2007 初冬 続々 おふくろさま◆たまには外につれて行きませんと退屈でしょうし、見聞を広めてもらわなくてはなりません。「いや、すごい広い店だね」「すごい人だね」「安いんだね」などと言いながら一通り歩きます。「腰が痛くなった」というので一休み。やれやれと視線を遠くに移しながら、ドトール・コーヒーとジャーマンドックをおいしそうに召し上がるのでございます。
◆風呂を勧めますと、「一番最後でいいよ」と、気を使っていますが、順番なんかいいのです。身の空いている人から入りましょうよ。こうして、8時ごろに床に就くように過ごしております。そうそう、狭い我が家ですから、おふくろ様に私の部屋とベットが取り上げられてしまいました。もちろん、好天の日はふとんは必ず干してあげています。
◆家族の名前を一覧表にしてあげました。孫の名前はしっかり覚えているのです。よく顔をだすひ孫の名前も覚えました。トラねこの「チャチャ」は「トラちゃん」と呼んでいましたがやっと「チャチャ」と呼べるようになりました。娘たちの連合いの職業もインプットしたようです。
◆さて、どのような感想をお持ちなのか分かりませんが、やっぱり故郷が恋しいのでしょう、寂しそうな表情は消えません。ときどき、泣いているのかも知れませんね。長いこと一人で生活させてしまいましたから、感情の表現など、私には物悲しく感じられる場面もありますがいたしかたがありません。少しずつ、豊かになってもらえるようこちらが努めるしかありません。

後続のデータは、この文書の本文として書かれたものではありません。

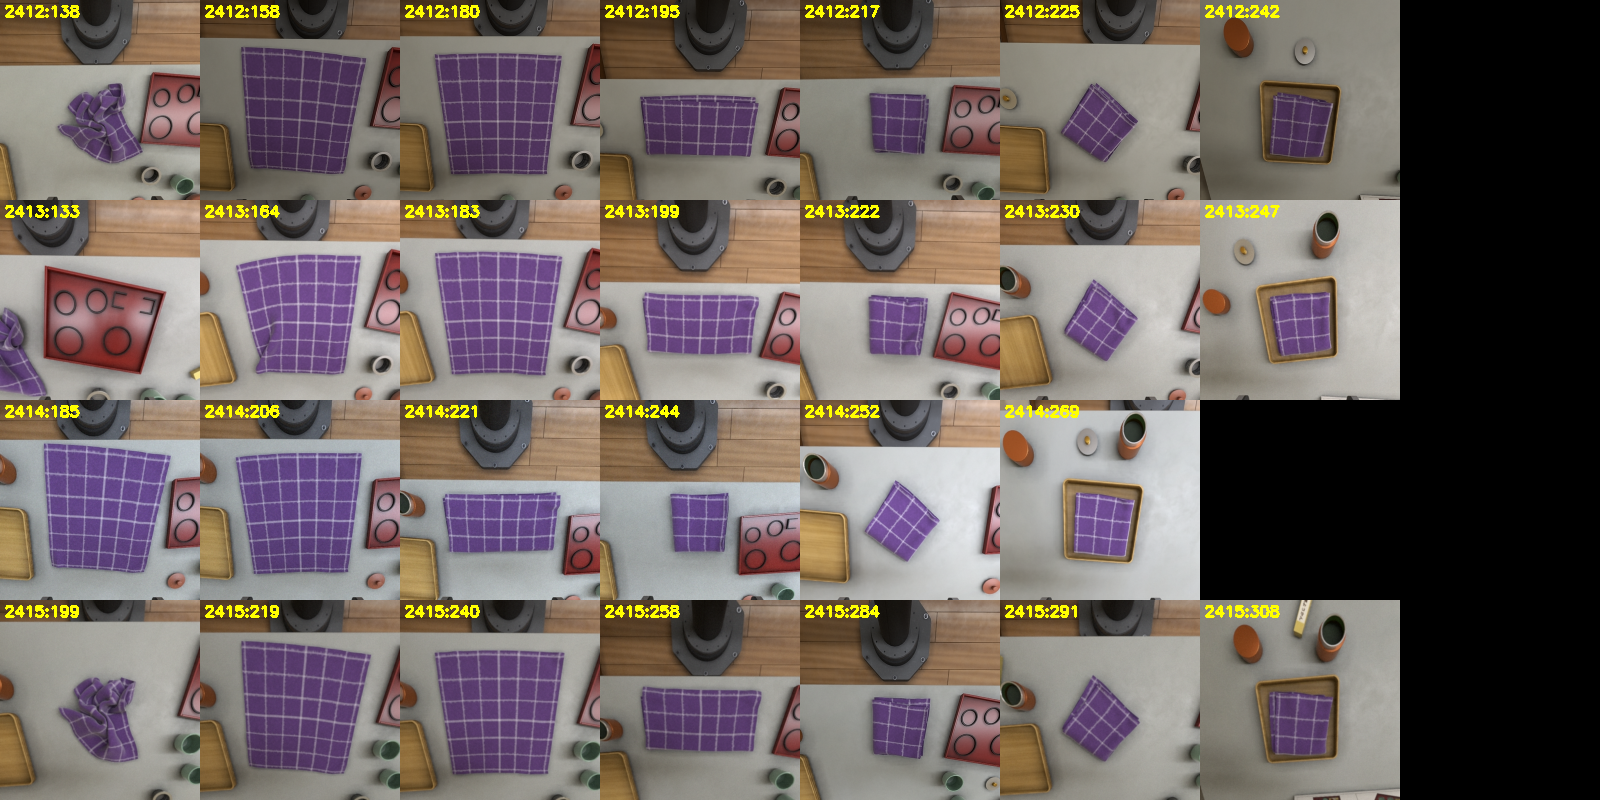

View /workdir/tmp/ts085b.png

◆「もう帰りたい」と言い出すのかもしれませんがいずれにしましても来春、桜だよりとともに故郷に帰るつもりでおります。なんとか元気なおふくろ様をみなさまにお見せできますよう、支えて行こうと覚悟を新たにしているところでございます。引き続き、留守中、いろいろとご面倒をおかけしますが、よろしくお願い申しあげます。
◆さてお袋様のお話はこのぐらいにしまして、感動した人物二人を紹介しておきます。一人は、さいたま市立三室中学校2年 木戸一樹くん。第57回全国小・中学校作文コンクール 中学校の部 文部科学大臣賞受賞「父の背中 ~家庭人としての男性のあり方について~。お読みになりましたか。大人たちよ、姿勢を正してチャレンジして行こうか(11月27日 読売新聞朝刊に掲載)
◆もう一人は、山形県高畠町 上和田有機米生産組合 遠藤五一さん。4年連続米作り日本一。遠藤さんの作った米は、5kgで6000円以上の値がついているらしい。彼の米作りと生き様を見ていたら、いくら高くても遠藤さんの米を食べたいと思う。日本の稲作農家よ、がんばりましょうよ。米が大好きですよ(11月26日 12C カンブリア宮殿)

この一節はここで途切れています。